Although it shares many similarities with our Solar System’s other ice giant, Neptune, it has a bunch of quirks that are all its own.
And one of these is impossible to miss: Its rotational axis is so skewed it may as well be lying down. That’s a whopping tilt of 98 degrees from the orbital plane.
And, to top it all off, it’s rotating clockwise – the opposite direction from most of the other planets in the Solar System.
A new study has found a plausible explanation for this weird behavior: A moon migrating away from the planet, resulting in Uranus being pulled over onto its side. And it wouldn’t even need to be a big moon. Something half the mass of our own Moon could have done it, although a larger moon would be the more likely contender.
The reasoning has been laid out in a paper led by astronomer Melaine Saillenfest of the National Centre for Scientific Research in France. This paper, not yet peer-reviewed, has been accepted into the journal Astronomy & Astrophysics and made available on preprint resource arXiv.
Scientists have come up with models to explain this weird behavior, such as a massive object that collided with Uranus and literally smacked it sideways, but the more favored explanation is a bunch of smaller objects.
However, this hypothesis raises issues that are even more difficult to explain: namely, those pesky similarities to Neptune.
The two planets have extremely similar masses, radii, rotation rates, atmosphere dynamics and compositions, and wacky magnetic fields. These similarities suggest that the two planets could have been born together, and they become much more difficult to reconcile when you throw planet-tipping impacts into the mix.
This has led scientists to seek other explanations, such as a wobble that could have been introduced by a giant ring system or a giant moon early in the Solar System’s history (albeit with a different mechanism).
But then, a few years ago, Saillenfest and his colleagues found something interesting about Jupiter.
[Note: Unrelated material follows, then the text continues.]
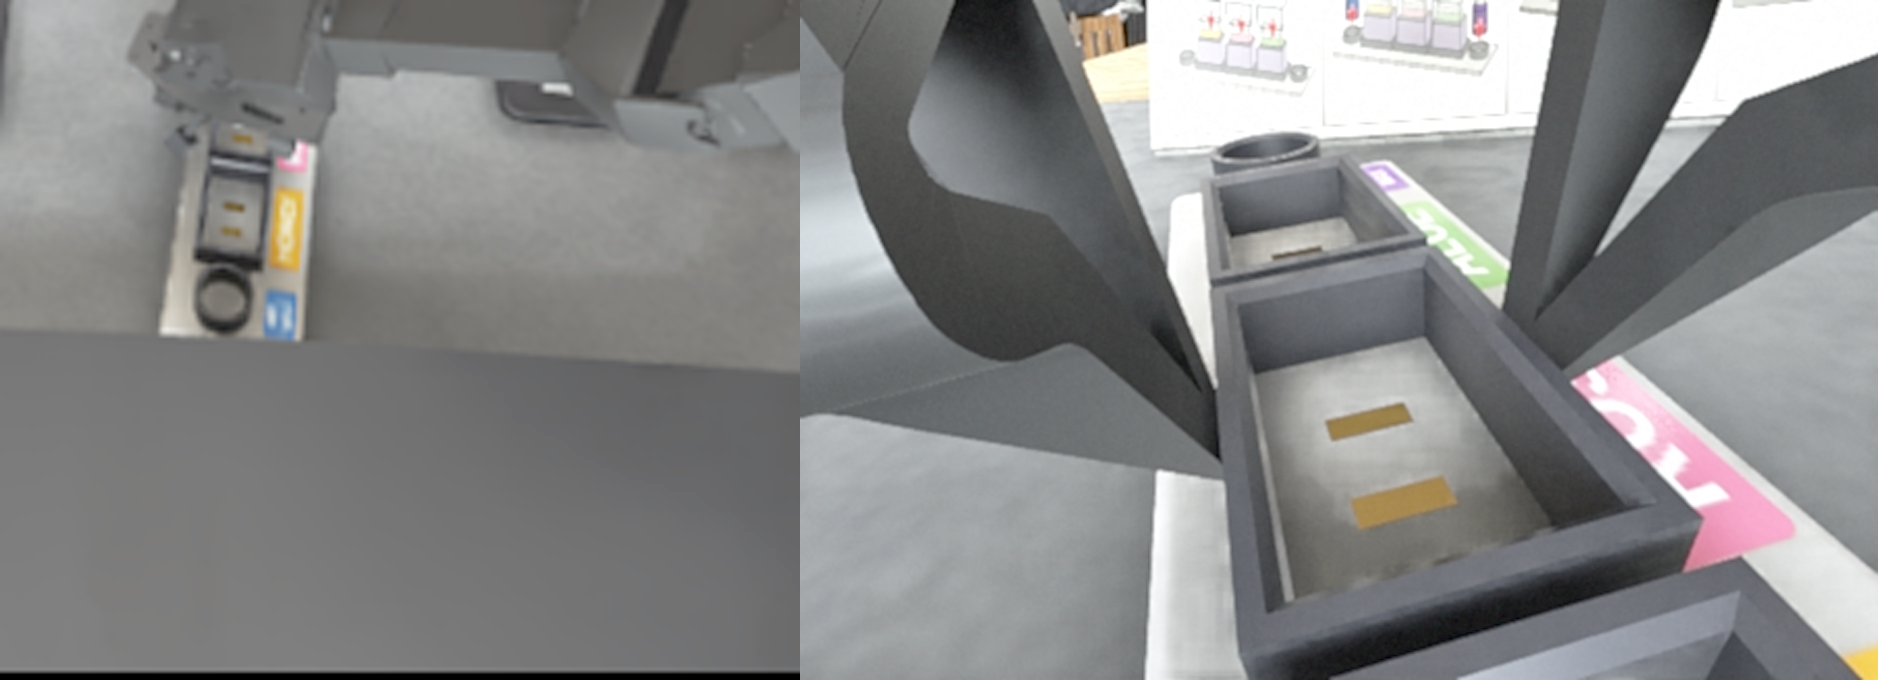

Thanks to its moons, the gas giant’s tilt could increase from its current slight 3 percent to around 37 percent in a few billion years, thanks to the outward migration of its moons.
Then they took a look at Saturn and found that its current tilt of 26.7 degrees could be the result of the rapid outward migration of its largest moon, Titan. This could have happened, they found, almost without having any effect on the planet’s spin rate.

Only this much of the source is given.